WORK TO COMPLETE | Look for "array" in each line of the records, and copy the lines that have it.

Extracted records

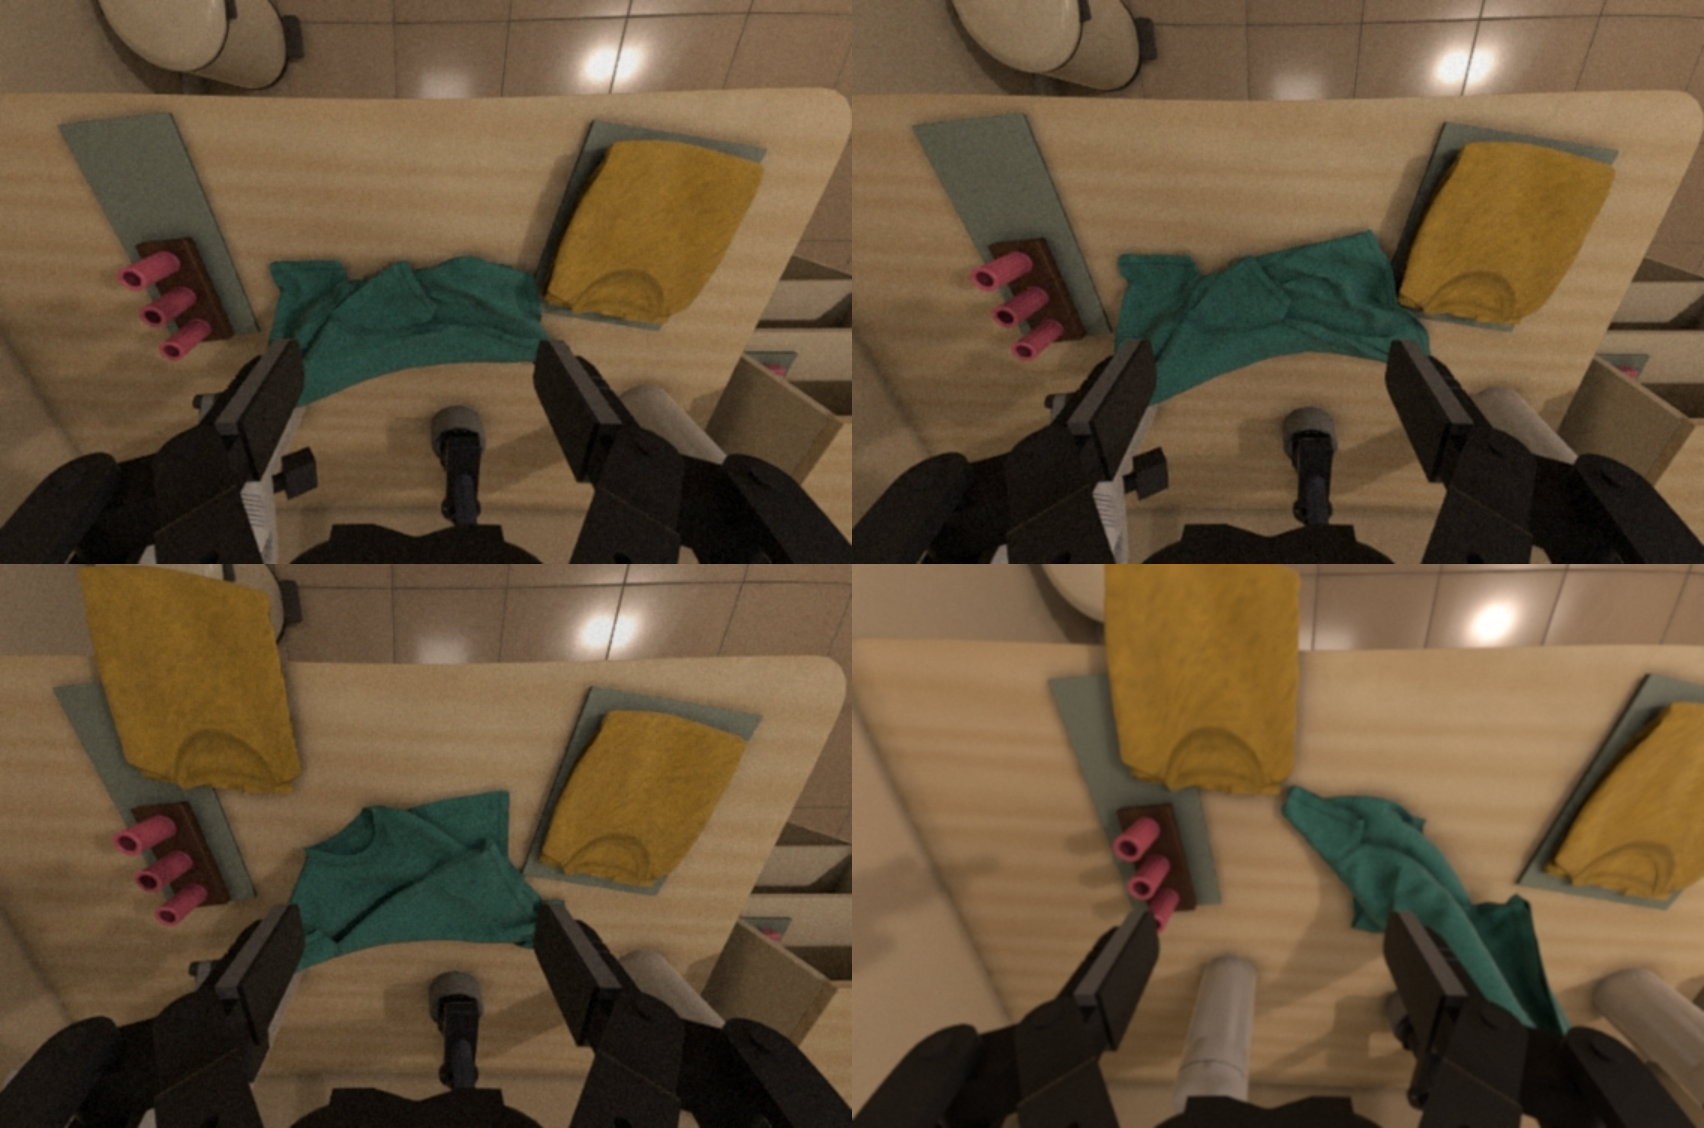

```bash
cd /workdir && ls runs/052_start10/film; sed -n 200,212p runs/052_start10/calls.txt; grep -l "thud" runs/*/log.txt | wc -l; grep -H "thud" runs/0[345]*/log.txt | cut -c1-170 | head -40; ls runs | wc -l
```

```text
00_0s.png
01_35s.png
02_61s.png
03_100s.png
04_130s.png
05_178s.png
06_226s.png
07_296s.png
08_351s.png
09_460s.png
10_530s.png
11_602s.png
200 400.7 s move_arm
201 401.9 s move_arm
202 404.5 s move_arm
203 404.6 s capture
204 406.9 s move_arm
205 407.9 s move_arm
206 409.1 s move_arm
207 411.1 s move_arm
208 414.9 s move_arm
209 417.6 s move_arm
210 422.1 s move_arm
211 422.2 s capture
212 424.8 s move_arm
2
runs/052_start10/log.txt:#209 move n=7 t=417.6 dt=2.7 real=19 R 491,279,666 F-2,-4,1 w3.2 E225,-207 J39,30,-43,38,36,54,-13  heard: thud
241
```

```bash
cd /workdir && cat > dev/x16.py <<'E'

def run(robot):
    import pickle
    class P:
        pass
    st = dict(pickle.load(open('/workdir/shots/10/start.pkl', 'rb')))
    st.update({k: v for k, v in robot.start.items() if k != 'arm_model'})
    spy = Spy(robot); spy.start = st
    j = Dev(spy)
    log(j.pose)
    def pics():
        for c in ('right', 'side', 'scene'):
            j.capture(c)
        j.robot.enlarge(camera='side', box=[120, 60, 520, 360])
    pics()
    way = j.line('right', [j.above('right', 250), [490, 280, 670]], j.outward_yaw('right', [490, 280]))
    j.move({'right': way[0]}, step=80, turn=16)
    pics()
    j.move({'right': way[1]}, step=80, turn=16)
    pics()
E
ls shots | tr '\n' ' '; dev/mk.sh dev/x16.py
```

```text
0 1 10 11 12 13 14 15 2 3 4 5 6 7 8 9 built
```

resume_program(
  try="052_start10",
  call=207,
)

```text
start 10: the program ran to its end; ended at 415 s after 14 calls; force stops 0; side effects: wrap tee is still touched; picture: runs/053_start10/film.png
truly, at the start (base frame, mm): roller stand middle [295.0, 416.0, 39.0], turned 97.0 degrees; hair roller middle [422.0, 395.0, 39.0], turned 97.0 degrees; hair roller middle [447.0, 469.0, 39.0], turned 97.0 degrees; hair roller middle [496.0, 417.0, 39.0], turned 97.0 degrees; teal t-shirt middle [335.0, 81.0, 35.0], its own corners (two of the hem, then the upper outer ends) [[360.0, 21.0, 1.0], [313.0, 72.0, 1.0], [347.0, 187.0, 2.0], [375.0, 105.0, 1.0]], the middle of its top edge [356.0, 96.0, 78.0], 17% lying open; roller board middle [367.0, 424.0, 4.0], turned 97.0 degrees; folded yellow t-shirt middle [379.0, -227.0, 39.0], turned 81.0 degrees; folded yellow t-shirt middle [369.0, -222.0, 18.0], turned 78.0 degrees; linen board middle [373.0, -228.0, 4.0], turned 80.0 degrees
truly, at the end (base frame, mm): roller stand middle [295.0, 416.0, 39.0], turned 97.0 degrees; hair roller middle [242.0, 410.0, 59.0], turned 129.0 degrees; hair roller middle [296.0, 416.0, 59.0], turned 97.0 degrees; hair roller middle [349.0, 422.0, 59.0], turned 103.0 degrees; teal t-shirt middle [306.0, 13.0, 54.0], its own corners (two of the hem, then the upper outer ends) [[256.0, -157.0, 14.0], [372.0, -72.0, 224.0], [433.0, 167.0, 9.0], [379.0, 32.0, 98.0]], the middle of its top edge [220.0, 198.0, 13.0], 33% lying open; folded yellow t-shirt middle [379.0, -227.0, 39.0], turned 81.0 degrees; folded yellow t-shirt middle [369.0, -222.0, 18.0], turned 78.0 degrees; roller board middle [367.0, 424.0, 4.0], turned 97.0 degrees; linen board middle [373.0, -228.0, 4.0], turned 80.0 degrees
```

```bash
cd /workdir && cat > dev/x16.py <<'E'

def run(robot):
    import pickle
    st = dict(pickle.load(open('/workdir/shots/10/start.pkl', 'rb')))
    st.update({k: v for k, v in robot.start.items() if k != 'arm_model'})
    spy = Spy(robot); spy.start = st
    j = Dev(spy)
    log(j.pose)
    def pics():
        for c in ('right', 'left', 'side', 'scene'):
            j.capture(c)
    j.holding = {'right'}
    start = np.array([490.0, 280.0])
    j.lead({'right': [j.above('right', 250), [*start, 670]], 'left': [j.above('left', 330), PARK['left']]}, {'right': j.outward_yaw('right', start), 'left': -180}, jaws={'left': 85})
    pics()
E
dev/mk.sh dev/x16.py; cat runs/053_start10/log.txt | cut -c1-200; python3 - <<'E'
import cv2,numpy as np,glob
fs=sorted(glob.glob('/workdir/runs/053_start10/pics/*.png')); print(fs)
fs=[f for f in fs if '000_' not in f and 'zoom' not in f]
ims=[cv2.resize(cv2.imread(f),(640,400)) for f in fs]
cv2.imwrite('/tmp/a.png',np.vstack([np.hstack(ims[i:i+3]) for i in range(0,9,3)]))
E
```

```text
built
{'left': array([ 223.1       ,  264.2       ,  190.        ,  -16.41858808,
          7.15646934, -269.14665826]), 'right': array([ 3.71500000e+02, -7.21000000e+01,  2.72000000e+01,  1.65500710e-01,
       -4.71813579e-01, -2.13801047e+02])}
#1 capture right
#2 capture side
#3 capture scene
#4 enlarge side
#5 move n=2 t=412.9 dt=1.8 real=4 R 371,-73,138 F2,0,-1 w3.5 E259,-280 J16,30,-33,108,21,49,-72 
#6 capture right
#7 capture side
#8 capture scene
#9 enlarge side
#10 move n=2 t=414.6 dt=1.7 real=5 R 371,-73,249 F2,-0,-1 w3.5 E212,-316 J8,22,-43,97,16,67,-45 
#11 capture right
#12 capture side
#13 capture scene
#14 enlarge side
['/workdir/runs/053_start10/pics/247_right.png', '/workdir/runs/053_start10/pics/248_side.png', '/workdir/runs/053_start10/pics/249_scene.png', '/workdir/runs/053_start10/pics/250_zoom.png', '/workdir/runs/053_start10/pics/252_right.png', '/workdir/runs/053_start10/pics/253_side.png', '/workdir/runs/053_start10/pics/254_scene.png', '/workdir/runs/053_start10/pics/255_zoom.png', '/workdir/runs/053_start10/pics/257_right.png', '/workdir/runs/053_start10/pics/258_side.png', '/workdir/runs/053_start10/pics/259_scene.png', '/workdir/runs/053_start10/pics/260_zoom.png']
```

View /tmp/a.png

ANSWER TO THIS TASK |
    start = np.array([490.0, 280.0])
{'left': array([ 223.1       ,  264.2       ,  190.        ,  -16.41858808,
          7.15646934, -269.14665826]), 'right': array([ 3.71500000e+02, -7.21000000e+01,  2.72000000e+01,  1.65500710e-01,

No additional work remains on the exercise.